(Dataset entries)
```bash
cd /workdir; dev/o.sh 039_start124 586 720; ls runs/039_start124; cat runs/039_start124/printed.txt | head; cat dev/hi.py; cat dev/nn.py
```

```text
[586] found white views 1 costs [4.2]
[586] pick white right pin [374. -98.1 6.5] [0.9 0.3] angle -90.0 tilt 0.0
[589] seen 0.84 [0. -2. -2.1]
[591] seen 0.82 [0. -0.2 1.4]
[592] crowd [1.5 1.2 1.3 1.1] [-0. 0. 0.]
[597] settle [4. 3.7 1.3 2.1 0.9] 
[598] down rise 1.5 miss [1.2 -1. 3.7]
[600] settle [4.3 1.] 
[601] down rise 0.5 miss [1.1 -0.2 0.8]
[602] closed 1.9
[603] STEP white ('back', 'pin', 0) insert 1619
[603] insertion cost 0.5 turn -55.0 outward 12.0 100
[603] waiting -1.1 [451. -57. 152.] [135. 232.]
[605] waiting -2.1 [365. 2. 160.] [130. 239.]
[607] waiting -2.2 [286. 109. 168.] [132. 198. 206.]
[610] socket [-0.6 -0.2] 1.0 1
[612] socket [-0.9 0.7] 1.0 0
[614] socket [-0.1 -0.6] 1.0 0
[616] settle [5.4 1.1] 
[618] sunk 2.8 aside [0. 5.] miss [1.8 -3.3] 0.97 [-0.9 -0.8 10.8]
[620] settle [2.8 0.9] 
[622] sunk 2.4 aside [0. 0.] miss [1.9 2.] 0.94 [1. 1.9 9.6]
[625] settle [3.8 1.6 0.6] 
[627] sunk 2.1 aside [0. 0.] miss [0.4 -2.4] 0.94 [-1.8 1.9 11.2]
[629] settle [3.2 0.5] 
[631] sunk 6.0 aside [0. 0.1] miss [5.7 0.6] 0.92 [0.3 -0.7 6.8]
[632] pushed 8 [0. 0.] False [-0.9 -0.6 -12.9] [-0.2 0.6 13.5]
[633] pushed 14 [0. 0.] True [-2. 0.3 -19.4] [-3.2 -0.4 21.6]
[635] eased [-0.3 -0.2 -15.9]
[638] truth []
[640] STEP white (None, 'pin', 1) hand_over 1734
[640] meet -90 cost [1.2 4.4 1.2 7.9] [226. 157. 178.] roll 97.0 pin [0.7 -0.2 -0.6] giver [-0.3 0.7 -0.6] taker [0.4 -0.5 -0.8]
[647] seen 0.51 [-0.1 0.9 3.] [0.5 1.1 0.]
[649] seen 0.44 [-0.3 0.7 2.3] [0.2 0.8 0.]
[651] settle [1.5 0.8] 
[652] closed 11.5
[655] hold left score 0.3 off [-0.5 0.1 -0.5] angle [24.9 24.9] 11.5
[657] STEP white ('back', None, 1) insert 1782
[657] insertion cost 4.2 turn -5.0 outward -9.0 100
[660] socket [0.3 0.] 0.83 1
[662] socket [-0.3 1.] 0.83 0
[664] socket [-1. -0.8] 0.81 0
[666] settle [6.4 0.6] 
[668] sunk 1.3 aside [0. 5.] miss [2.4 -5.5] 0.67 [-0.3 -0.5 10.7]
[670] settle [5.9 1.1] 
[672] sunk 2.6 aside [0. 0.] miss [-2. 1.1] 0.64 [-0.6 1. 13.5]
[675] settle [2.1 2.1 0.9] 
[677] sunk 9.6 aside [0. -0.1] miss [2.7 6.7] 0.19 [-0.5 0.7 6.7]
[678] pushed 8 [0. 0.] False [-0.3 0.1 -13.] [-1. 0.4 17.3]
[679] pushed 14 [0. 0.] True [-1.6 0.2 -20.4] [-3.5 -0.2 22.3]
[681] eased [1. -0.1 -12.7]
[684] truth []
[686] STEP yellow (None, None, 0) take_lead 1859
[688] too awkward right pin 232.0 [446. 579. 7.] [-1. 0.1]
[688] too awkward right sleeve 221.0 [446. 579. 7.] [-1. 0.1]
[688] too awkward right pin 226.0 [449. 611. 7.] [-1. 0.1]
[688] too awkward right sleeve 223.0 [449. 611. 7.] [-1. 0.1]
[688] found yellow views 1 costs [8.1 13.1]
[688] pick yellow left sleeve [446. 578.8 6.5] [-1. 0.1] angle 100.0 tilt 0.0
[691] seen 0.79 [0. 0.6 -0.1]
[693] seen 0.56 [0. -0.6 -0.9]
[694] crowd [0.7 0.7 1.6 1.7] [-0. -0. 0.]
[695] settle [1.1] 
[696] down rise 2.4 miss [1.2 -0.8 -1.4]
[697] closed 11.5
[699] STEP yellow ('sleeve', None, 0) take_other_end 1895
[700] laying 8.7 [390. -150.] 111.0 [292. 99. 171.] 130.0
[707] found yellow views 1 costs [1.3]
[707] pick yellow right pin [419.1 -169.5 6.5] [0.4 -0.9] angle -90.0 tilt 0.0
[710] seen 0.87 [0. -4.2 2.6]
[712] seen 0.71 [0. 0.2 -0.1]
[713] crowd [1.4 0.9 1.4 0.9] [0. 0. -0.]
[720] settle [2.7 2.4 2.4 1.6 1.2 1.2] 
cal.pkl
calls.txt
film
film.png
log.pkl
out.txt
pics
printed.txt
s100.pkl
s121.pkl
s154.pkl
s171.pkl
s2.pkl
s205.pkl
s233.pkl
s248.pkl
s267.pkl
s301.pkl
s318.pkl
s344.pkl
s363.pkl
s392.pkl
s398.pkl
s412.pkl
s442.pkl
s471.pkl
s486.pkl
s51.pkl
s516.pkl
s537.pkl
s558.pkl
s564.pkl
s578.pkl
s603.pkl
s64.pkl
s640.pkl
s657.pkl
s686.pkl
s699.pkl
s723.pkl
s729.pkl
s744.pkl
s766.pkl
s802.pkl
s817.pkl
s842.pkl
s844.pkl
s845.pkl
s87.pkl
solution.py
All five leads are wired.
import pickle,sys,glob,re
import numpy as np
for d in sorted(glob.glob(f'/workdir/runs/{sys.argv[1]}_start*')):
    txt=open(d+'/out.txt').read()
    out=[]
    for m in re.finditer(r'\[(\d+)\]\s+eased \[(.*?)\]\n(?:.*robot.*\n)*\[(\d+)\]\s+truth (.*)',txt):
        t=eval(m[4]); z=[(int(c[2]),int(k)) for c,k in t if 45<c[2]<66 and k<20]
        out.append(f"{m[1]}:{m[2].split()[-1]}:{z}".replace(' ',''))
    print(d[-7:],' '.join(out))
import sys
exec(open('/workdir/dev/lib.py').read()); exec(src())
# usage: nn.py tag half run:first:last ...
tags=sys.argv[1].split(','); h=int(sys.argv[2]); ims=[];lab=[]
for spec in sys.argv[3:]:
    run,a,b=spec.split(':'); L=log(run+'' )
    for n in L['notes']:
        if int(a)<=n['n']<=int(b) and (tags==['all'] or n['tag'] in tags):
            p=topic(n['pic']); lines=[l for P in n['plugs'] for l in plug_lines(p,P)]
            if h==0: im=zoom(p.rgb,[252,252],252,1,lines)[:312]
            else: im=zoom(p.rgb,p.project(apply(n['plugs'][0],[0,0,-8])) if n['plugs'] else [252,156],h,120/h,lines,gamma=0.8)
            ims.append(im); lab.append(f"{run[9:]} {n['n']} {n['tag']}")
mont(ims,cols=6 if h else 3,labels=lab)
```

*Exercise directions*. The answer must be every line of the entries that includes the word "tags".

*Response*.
tags=sys.argv[1].split(','); h=int(sys.argv[2]); ims=[];lab=[]
        if int(a)<=n['n']<=int(b) and (tags==['all'] or n['tag'] in tags):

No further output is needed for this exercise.